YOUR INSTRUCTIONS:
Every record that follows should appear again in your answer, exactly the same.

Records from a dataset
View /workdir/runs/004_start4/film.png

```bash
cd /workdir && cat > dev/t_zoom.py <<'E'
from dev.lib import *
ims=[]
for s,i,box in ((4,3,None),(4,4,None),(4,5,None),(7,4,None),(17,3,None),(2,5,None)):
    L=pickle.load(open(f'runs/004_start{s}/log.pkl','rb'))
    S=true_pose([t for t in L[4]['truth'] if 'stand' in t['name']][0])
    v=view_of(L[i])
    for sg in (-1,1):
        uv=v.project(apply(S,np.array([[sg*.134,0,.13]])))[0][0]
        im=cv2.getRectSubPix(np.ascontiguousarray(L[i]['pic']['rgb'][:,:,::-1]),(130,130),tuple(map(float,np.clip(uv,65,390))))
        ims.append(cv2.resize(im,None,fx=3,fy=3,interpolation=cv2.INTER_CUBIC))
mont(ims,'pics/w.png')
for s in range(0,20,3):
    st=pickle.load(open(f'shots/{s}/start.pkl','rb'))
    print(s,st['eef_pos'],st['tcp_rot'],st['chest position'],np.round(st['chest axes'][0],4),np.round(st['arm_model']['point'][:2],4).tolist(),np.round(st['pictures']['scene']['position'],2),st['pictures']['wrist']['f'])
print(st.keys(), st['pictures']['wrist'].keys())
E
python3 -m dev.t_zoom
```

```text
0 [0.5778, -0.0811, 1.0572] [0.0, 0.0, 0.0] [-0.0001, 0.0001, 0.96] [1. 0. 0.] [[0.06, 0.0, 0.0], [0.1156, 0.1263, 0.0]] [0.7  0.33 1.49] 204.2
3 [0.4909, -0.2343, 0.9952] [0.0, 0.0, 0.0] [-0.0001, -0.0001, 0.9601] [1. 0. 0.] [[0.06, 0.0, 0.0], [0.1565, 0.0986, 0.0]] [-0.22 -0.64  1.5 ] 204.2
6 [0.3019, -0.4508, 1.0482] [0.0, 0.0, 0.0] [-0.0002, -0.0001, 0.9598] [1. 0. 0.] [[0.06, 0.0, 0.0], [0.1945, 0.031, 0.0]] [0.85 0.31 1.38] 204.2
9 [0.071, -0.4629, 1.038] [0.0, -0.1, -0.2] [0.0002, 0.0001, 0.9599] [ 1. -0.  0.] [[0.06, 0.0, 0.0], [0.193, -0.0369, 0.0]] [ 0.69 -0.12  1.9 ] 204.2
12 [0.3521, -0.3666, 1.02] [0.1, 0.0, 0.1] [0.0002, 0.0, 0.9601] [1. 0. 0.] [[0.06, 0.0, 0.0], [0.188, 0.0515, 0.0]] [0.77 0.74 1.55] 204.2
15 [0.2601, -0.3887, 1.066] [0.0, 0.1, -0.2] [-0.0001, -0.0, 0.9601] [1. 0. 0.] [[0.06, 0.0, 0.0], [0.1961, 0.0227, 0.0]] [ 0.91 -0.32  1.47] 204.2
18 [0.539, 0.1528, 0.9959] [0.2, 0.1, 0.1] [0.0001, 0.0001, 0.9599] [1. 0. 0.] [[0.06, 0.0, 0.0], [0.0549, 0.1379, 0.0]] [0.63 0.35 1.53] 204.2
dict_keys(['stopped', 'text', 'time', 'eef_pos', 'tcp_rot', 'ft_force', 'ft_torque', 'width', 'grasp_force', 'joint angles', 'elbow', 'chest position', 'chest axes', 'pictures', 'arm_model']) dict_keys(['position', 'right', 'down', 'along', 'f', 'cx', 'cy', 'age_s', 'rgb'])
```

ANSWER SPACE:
View /workdir/runs/004_start4/film.png

```bash
cd /workdir && cat > dev/t_zoom.py <<'E'
from dev.lib import *
ims=[]
for s,i,box in ((4,3,None),(4,4,None),(4,5,None),(7,4,None),(17,3,None),(2,5,None)):
    L=pickle.load(open(f'runs/004_start{s}/log.pkl','rb'))
    S=true_pose([t for t in L[4]['truth'] if 'stand' in t['name']][0])
    v=view_of(L[i])
    for sg in (-1,1):
        uv=v.project(apply(S,np.array([[sg*.134,0,.13]])))[0][0]
        im=cv2.getRectSubPix(np.ascontiguousarray(L[i]['pic']['rgb'][:,:,::-1]),(130,130),tuple(map(float,np.clip(uv,65,390))))
        ims.append(cv2.resize(im,None,fx=3,fy=3,interpolation=cv2.INTER_CUBIC))
mont(ims,'pics/w.png')
for s in range(0,20,3):
    st=pickle.load(open(f'shots/{s}/start.pkl','rb'))
    print(s,st['eef_pos'],st['tcp_rot'],st['chest position'],np.round(st['chest axes'][0],4),np.round(st['arm_model']['point'][:2],4).tolist(),np.round(st['pictures']['scene']['position'],2),st['pictures']['wrist']['f'])
print(st.keys(), st['pictures']['wrist'].keys())
E
python3 -m dev.t_zoom
```

```text
0 [0.5778, -0.0811, 1.0572] [0.0, 0.0, 0.0] [-0.0001, 0.0001, 0.96] [1. 0. 0.] [[0.06, 0.0, 0.0], [0.1156, 0.1263, 0.0]] [0.7  0.33 1.49] 204.2
3 [0.4909, -0.2343, 0.9952] [0.0, 0.0, 0.0] [-0.0001, -0.0001, 0.9601] [1. 0. 0.] [[0.06, 0.0, 0.0], [0.1565, 0.0986, 0.0]] [-0.22 -0.64  1.5 ] 204.2
6 [0.3019, -0.4508, 1.0482] [0.0, 0.0, 0.0] [-0.0002, -0.0001, 0.9598] [1. 0. 0.] [[0.06, 0.0, 0.0], [0.1945, 0.031, 0.0]] [0.85 0.31 1.38] 204.2
9 [0.071, -0.4629, 1.038] [0.0, -0.1, -0.2] [0.0002, 0.0001, 0.9599] [ 1. -0.  0.] [[0.06, 0.0, 0.0], [0.193, -0.0369, 0.0]] [ 0.69 -0.12  1.9 ] 204.2
12 [0.3521, -0.3666, 1.02] [0.1, 0.0, 0.1] [0.0002, 0.0, 0.9601] [1. 0. 0.] [[0.06, 0.0, 0.0], [0.188, 0.0515, 0.0]] [0.77 0.74 1.55] 204.2
15 [0.2601, -0.3887, 1.066] [0.0, 0.1, -0.2] [-0.0001, -0.0, 0.9601] [1. 0. 0.] [[0.06, 0.0, 0.0], [0.1961, 0.0227, 0.0]] [ 0.91 -0.32  1.47] 204.2
18 [0.539, 0.1528, 0.9959] [0.2, 0.1, 0.1] [0.0001, 0.0001, 0.9599] [1. 0. 0.] [[0.06, 0.0, 0.0], [0.0549, 0.1379, 0.0]] [0.63 0.35 1.53] 204.2
dict_keys(['stopped', 'text', 'time', 'eef_pos', 'tcp_rot', 'ft_force', 'ft_torque', 'width', 'grasp_force', 'joint angles', 'elbow', 'chest position', 'chest axes', 'pictures', 'arm_model']) dict_keys(['position', 'right', 'down', 'along', 'f', 'cx', 'cy', 'age_s', 'rgb'])
```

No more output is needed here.